Among them is former councillor Ana Bailao, who this week called it “ridiculous” to “subsidize a private company to build a spa at Ontario Place.” Another, sitting councillor Josh Matlow, is also opposed.

But the province could still use its powers to trump the city and scrap the normal approval process if a new mayor opposes the plan, or if it bogs down in appeals to Ontario’s land tribunal.

The city’s planning report says Therme’s proposed entry pavilion and attached enclosed bridge, which would allow customers to walk across the water to the island waterpark, would block “heritage views” of Ontario Place’s giant golf-ball-like Cinesphere and its “pods,” futuristic structures identified with the site since it first opened in 1971.

Meanwhile the proposed main spa building itself on Ontario’s Place’s West Island is “not scaled appropriately to the size of the island, diminishing the relative prominence of the Cinesphere and pods.”

Therme’s plan would remove the majority of the island’s “landscape heritage attributes,” and all of its mature trees, the report notes. Plus, the company’s design for the “public realm” surrounding its spa -- six-metre-wide paths, gathering spots and a new public beach -- is “insufficient in some areas and is not in proportion to the tall abutting building walls.”

The report says the facility is not far from transit links, including the province’s future Ontario Line subway, yet the proposal includes a large underground parking garage and a surface lot with another 650 spots. This fails to meet the province’s own planning objective of “transit-supportive” development, the report says.

(The province is already obligated to maintain a 1,200-spot lot as part of its lease with Live Nation’s Budweiser Stage venue at Ontario Place, which is also set to be expanded. The government has also proposed using the site for Ontario Science Centre exhibits.)

The city also says it has told the province it should do a full environmental assessment before it proceeds with the lakefilling and shoreline rehabilitation it has planned for the West Island, which could delay the project.

In a document obtained by The Globe that outlines a presentation Therme gave to city planners this week, the company says it is doing a “major redesign” of the bridge. It says it would make it transparent, to afford better views of the original Ontario Place, while improving public access.

Therme also says it will shrink its main structure by three to five metres on its north side to allow for wider public pathways. And it is “working on finding opportunities” to make the towering spa building itself shorter.

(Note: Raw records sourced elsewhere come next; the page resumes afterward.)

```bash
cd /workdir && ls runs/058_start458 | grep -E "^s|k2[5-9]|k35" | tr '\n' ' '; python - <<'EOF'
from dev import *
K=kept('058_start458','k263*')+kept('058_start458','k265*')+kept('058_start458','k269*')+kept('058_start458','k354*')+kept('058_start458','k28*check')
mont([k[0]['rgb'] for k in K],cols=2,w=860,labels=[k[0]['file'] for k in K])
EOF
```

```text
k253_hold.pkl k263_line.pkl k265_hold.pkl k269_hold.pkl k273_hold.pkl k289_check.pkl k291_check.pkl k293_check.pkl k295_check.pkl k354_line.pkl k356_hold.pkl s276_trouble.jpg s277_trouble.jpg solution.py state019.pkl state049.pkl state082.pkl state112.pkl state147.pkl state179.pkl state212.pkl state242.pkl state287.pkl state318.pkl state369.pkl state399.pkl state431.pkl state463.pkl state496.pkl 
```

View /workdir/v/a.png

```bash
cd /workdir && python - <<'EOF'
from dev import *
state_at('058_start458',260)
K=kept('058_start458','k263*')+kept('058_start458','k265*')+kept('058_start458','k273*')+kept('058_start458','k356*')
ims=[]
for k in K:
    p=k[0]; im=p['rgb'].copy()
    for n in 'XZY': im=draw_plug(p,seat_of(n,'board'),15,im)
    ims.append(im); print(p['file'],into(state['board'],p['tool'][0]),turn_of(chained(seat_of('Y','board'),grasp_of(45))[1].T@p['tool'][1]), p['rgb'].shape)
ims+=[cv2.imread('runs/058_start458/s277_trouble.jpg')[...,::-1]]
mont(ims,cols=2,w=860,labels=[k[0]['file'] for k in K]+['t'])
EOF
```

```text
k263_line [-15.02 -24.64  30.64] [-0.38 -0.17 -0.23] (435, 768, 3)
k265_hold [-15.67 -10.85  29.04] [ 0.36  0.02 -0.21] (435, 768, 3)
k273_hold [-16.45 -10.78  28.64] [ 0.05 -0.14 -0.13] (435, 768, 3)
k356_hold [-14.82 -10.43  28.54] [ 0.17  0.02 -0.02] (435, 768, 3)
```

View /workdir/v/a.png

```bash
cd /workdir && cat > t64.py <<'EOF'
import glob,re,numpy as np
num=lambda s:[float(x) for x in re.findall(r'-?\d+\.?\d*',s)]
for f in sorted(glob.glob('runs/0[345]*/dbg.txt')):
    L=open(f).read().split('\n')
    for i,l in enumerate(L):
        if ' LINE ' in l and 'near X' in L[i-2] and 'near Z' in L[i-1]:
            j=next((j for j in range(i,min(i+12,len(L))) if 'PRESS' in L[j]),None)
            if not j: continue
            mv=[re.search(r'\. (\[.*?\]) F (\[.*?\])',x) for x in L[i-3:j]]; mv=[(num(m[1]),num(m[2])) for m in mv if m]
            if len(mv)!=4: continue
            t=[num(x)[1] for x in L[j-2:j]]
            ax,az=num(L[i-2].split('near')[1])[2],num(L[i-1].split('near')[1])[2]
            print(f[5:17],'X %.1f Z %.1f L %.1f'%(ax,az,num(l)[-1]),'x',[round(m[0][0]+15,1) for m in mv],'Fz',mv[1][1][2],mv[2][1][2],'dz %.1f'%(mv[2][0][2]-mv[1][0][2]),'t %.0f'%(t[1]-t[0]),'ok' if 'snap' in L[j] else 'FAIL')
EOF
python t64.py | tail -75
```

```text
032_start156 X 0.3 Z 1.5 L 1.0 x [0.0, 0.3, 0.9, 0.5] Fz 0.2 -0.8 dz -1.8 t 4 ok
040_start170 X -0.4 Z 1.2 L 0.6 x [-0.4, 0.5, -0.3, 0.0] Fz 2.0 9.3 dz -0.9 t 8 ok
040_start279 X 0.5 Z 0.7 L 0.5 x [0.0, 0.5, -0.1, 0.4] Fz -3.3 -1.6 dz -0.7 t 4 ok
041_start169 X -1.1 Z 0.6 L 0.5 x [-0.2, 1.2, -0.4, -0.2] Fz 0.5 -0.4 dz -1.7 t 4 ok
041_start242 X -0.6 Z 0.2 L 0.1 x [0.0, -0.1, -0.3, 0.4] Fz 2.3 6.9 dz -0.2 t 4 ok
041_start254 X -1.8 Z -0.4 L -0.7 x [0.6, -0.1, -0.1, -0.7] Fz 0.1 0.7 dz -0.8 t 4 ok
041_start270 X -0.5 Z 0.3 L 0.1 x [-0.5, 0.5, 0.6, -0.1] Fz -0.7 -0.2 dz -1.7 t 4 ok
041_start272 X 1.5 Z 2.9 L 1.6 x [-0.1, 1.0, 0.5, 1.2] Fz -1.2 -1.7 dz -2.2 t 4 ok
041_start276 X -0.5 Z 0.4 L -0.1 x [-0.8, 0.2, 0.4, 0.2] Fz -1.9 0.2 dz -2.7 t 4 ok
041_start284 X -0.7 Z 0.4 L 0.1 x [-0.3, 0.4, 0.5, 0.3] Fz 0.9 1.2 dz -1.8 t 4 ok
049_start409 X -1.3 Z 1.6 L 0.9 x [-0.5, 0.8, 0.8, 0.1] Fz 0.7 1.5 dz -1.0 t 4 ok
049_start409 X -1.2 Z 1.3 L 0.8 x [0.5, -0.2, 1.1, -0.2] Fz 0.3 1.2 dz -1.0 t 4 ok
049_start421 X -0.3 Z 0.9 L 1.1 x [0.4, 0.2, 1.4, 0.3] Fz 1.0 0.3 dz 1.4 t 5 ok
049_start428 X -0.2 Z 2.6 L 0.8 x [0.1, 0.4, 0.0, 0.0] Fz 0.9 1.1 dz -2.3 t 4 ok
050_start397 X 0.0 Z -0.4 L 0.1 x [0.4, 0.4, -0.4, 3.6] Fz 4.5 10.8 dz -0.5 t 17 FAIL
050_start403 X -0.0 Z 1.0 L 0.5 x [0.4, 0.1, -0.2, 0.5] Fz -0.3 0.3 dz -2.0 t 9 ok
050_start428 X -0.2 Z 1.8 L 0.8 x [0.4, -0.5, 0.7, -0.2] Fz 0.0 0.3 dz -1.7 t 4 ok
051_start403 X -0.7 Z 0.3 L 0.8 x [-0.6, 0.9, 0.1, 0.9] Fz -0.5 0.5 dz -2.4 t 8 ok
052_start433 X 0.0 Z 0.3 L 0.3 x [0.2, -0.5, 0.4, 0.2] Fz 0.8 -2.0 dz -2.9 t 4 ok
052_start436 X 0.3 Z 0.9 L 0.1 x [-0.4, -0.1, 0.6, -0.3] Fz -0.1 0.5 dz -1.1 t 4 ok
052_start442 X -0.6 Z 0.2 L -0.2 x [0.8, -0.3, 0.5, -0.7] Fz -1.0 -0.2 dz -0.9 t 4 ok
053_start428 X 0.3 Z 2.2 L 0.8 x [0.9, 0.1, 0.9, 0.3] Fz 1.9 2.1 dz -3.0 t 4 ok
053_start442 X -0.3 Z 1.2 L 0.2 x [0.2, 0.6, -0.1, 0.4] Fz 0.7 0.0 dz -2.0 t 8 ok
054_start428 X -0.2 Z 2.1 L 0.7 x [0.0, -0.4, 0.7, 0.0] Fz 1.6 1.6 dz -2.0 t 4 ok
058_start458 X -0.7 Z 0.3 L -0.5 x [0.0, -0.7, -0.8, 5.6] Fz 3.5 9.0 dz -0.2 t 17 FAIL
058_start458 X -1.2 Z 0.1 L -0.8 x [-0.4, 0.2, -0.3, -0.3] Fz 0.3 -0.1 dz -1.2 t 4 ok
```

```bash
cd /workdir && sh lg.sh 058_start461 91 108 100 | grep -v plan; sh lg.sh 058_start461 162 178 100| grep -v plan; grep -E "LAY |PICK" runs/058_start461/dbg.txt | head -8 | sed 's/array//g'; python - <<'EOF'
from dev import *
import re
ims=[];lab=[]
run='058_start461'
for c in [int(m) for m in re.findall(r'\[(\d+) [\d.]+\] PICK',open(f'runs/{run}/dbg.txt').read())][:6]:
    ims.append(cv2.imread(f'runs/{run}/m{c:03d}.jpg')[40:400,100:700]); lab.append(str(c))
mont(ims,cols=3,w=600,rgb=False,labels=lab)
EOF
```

But the company rejects the city’s calls to move or dramatically shrink its entry pavilion, or carve up its main building into smaller pieces. It says both ideas “would not meet our guest experience strategy of seamless transition through areas” and would scupper its business model, costing it more money while “throughput targets would be missed.”

It says it needs its large entry pavilion to handle the 14,000 visitors it expects on peak days. The document includes projected wait times for Therme’s attraction: At 4 p.m. on a peak day in its fifth year of operation, upwards of 400 people will be in line with an average wait of 38 minutes to get in.

Cynthia Wilkey of the group Ontario Place for All, which has been fighting the development, says no tweaks to the plan are enough to save it.

“There’s nothing wrong with a spa,” Ms. Wilkey said. “It should be somewhere else.”

Therme had already unveiled changes to its plans last November in an attempt to address criticism, enlarging the proposed parkland, which includes pathways and a new beach, that would surround its $350-million facility.